Registered: 08/26/00
Posts: 61
Loc: Copenhagen - Denmark - Europe
I dont get it - you keep talking like its possible to HIDE the Ich - As for myself thats just not feasable.

Its pretty obvious that something is very wrong with my skin, so if they dont get an explanation pretty fast then any sort of relationship is not an option...

I totally agree with a lot of the above posts that if they cant look past the Ich. then they are not worth the effort, but I can also honestly say that I find it pretttttyyyy hard to find those girls "who likes the texture" as someone stated... ;-)

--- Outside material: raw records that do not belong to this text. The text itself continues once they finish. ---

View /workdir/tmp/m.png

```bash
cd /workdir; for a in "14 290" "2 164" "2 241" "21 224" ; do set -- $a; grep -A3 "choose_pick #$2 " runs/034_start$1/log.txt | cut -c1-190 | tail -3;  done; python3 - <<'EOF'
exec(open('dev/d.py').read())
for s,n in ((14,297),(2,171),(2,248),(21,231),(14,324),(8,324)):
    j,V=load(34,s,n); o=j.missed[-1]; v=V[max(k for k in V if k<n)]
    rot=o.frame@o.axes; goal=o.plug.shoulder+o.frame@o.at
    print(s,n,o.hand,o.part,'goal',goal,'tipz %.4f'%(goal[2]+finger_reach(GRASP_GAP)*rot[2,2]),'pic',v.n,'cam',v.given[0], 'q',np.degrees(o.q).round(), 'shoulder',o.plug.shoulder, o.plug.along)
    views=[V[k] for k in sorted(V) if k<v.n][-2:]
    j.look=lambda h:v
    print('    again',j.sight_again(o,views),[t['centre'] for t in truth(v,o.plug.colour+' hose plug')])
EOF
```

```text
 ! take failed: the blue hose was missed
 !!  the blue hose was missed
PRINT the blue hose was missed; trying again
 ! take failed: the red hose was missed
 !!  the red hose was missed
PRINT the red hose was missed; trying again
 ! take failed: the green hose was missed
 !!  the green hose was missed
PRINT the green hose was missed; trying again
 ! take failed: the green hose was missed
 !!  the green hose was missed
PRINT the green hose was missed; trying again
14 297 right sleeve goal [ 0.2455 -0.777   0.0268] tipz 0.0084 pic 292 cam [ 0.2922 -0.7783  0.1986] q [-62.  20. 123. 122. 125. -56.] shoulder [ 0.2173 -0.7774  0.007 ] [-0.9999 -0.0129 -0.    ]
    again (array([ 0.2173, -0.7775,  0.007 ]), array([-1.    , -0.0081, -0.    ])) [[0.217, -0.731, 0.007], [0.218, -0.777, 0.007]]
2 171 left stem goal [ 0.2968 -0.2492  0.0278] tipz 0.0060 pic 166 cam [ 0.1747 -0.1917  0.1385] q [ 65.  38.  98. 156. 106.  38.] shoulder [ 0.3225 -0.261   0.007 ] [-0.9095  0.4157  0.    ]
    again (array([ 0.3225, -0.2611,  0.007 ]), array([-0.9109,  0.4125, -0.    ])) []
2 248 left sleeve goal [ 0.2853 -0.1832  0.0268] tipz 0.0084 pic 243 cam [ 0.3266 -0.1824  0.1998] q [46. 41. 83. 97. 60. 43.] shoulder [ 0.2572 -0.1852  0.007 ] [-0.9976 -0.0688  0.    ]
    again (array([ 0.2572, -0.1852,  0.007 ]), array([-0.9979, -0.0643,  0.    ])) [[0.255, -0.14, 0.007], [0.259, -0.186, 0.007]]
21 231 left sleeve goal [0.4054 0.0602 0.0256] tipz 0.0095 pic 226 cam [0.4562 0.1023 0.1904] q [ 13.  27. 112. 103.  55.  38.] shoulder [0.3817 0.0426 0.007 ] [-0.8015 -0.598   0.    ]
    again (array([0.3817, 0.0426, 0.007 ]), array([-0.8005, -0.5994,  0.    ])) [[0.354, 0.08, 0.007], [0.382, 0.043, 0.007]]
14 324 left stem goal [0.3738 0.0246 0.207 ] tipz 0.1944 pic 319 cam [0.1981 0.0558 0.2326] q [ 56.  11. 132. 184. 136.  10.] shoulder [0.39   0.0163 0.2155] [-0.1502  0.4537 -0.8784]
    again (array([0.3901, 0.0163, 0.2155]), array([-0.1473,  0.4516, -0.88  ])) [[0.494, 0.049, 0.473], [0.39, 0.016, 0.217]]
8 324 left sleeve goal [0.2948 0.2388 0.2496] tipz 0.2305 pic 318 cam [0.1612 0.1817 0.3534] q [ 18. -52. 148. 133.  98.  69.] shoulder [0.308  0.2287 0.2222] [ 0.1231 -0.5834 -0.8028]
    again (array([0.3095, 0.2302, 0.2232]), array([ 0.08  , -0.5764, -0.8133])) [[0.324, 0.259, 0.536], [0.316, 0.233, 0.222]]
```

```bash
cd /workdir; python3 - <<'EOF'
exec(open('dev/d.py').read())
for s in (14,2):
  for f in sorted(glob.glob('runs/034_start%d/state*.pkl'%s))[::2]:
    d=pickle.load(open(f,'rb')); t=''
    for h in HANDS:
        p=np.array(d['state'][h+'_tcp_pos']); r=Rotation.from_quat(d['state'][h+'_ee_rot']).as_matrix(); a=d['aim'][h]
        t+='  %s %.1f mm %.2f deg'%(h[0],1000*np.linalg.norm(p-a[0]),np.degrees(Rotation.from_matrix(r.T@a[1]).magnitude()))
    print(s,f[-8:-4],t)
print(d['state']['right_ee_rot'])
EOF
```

And yes I have tried a lot of approches (be it evening classes, hobbies in groups and what have you) - The bar/disco is totally disregarded :-)

Its like 3 years ago I made the original post and it comes down to the same experience - I am nice and a good person to talk to but lets keep it "platonic" or something to that effect...

For now I have pretty much settled for the fact that MAYBE I get lucky, but its not something I wanna obsess about anymore - Its just too depressing to think about too much...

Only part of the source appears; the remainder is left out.